– ¡Te juro que es verdad! Cabro porfiado, ¡no me mires con esa cara! Estos tipos estuvieron en la ruina, sin un solo peso, fue gracias a mi plata que siguieron en pie, de no ser por mí, jamás se hubieran transformado en el imperio que son ahora.
– Pídele al garzón un cafecito descafeinado y sin azúcar. Si vas a tomar algo, trata de tomar un juguito de frutas y no una Pepsi cola que es puro veneno.
– Mira, ellos llegaron de Alemania arrancando de la guerra, se fueron para Argentina y en Chile pasaron algunos años en La Unión. A Temuco llegaron en el 50’ más o menos y ahí fue cuando los conocí. Tuvieron que dejar el colegio para hacerse cargo del restaurante de su papá, que estaba en calle Rodríguez al llegar a General Mackenna. Toda la familia participaba, su mamá era la cocinera, los hermanos atendían las mesas, Jürgen y Horst ayudaban a su padre con la administración.
– Yo fui cercano a Jürgen. Recuerdo que era muy delgado, descuidado con su ropa, bien simpático y muy bueno para conversar. En cambio, Horst era serio y formal. Siempre andaba con tenida de trabajo, hasta los fines de semana se le veía con pantalón, camisa y suspensores. Creo que nunca lo vi de otra forma.
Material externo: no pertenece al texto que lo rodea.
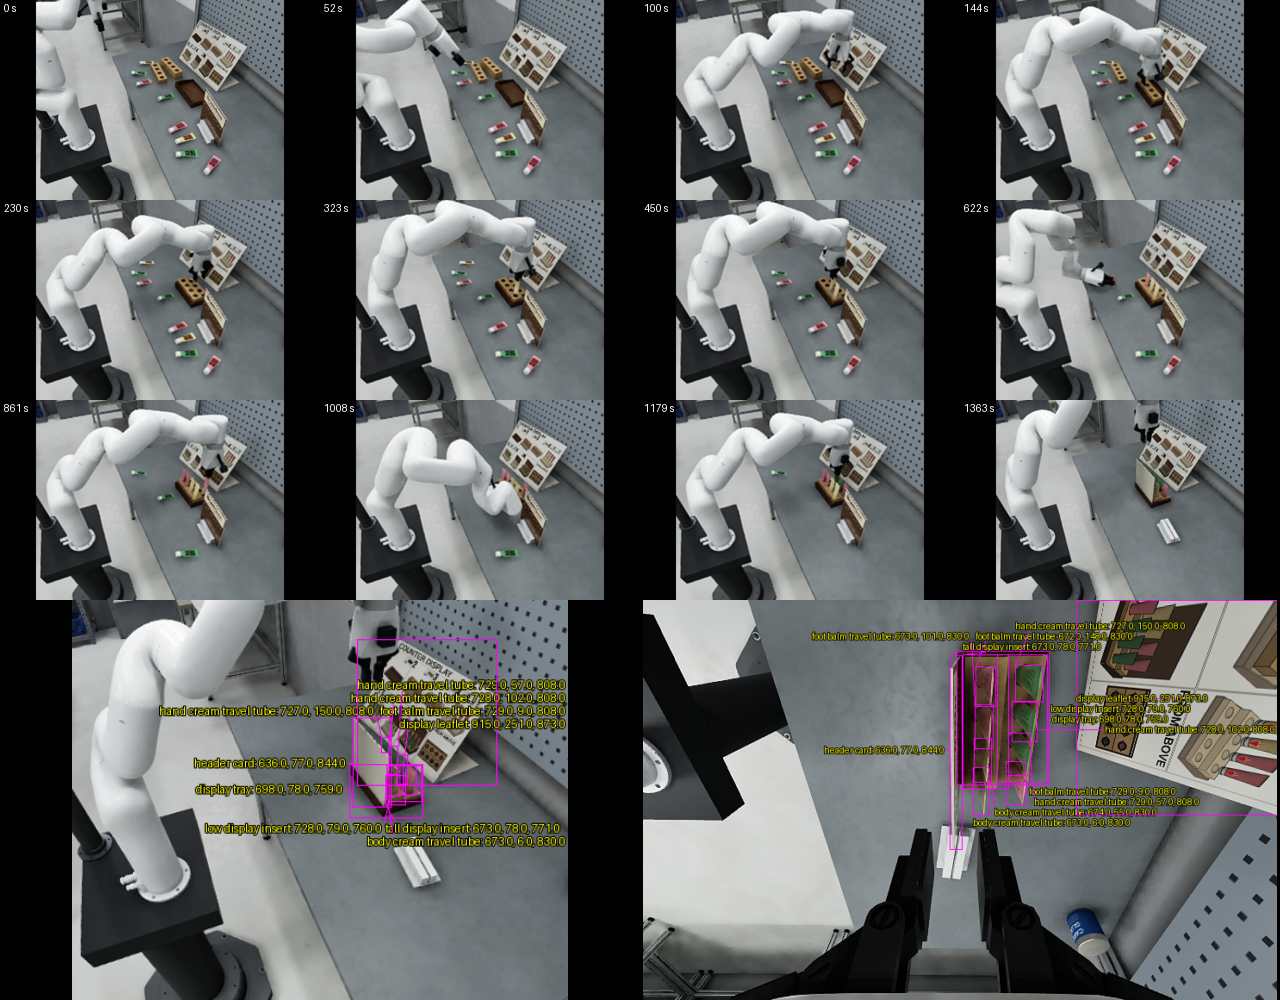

Ambos eran dedicados al trabajo, parecía que nada más les importaba, incluso el mismo Jürgen estudiaba en la noche y se iba a Santiago a hacer unos cursos de cocina para poder vender cosas sofisticadas en el local.
– A pesar de todo, Jürgen era apegado a su familia, hablaba más con sus padres y hermanos, era un tipo cercano. A Horst no parecía importarle tanto lo familiar, nunca lo vi como alguien muy cariñoso con sus padres, tampoco tenía muchos amigos. Recuerdo que una vez los convencieron de ir a un malón, fue bien entretenido, pero todos nos reíamos de lo mal que bailaban estos alemanes, muy tiesos y nerviosos. Se notaba que no salían a fiestas ni cosas de ese estilo.
– Con Jürgen conversábamos bastante dentro del poco tiempo que tenía. Horst en cambio apenas se dejaba ver, con suerte me saludaba y siempre andaba apurado. El primer problema que tuvieron fue sobre modificar el negocio, Horst pensaba achicar el restaurante y colocar una rotisería, así podía vender productos tanto a la gente que anduviera por el centro, como la que estaba comiendo en el mismo restaurante. Jürgen me dijo que la idea le parecía buena, pero en vez de una rotisería prefería mejorar la oferta del restaurante. Por algo estaba haciendo todos esos cursos de cocina donde aprendió a hacer tortas, kuchen, streusel, empolvados, los que supongo tenían influencia de su sangre alemana.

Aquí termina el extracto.